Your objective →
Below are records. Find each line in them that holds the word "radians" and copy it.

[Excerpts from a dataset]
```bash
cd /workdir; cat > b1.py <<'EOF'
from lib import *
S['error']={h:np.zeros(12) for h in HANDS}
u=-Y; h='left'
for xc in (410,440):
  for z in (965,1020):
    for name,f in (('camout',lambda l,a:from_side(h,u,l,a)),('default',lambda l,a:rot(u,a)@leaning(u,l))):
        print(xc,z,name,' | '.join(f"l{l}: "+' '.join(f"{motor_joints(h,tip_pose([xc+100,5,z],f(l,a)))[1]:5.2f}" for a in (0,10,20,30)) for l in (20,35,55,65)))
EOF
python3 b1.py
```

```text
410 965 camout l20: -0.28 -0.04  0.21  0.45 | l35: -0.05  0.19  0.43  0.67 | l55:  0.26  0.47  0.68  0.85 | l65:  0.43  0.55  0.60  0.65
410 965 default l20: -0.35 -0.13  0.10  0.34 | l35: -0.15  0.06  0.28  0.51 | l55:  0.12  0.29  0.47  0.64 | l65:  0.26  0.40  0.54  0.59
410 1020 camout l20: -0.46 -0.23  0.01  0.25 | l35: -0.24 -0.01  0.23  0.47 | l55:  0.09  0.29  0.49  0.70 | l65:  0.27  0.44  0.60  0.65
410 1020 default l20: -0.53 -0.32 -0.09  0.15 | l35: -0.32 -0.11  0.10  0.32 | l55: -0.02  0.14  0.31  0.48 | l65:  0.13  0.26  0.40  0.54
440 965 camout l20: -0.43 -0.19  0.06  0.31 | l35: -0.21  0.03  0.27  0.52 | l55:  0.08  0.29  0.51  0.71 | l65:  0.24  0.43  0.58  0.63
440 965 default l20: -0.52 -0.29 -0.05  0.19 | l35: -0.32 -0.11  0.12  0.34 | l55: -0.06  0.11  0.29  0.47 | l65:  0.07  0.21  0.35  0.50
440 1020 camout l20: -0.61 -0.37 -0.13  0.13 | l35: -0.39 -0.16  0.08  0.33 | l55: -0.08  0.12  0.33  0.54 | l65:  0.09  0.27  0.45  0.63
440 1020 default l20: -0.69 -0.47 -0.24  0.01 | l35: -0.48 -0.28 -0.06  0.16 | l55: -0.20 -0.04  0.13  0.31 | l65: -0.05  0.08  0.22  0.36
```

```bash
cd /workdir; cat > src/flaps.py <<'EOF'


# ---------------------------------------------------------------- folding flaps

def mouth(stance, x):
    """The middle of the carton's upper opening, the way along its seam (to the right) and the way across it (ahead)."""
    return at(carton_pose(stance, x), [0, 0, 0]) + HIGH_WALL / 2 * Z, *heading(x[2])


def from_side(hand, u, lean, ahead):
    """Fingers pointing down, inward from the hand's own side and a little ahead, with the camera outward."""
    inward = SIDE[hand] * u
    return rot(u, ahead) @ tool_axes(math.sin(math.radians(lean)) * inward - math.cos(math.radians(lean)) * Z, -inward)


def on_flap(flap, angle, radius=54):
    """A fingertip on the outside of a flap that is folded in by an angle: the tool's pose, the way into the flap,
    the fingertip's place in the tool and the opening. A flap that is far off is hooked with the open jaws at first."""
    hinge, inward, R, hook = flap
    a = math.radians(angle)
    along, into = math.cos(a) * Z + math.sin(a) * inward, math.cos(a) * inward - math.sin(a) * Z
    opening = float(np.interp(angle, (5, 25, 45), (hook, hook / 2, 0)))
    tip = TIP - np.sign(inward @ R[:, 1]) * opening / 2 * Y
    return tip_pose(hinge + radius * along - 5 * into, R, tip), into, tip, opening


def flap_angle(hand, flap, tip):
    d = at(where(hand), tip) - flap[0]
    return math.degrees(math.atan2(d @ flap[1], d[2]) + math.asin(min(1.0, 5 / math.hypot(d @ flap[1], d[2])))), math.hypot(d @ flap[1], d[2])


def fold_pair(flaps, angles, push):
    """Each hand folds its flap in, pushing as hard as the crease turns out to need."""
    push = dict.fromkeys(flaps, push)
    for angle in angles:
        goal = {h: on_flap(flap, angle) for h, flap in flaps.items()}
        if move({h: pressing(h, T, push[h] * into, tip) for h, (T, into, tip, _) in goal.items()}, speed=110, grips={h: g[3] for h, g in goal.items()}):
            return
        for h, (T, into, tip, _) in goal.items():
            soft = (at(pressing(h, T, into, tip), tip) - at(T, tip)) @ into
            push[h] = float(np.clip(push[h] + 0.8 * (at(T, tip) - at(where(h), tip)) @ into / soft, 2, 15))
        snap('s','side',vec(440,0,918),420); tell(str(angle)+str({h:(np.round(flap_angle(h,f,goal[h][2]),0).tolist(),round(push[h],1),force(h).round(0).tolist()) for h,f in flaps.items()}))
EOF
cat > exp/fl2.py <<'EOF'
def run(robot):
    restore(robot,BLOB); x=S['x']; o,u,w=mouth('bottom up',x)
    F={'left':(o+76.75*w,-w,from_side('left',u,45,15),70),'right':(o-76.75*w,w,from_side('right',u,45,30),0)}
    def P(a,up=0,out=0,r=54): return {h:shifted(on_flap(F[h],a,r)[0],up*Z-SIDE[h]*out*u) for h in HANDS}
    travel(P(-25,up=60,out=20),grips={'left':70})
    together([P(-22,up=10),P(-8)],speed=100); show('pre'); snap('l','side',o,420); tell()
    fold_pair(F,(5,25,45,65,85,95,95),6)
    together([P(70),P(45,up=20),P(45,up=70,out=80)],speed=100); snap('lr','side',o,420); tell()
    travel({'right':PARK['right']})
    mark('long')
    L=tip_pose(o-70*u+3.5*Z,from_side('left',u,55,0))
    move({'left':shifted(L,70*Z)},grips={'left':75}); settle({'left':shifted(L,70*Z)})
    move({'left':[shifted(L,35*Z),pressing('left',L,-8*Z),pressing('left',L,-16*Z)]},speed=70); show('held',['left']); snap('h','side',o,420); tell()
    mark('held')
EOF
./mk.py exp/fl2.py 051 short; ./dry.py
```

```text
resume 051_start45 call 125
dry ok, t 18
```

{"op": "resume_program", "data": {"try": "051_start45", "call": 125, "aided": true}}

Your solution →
    return rot(u, ahead) @ tool_axes(math.sin(math.radians(lean)) * inward - math.cos(math.radians(lean)) * Z, -inward)
    a = math.radians(angle)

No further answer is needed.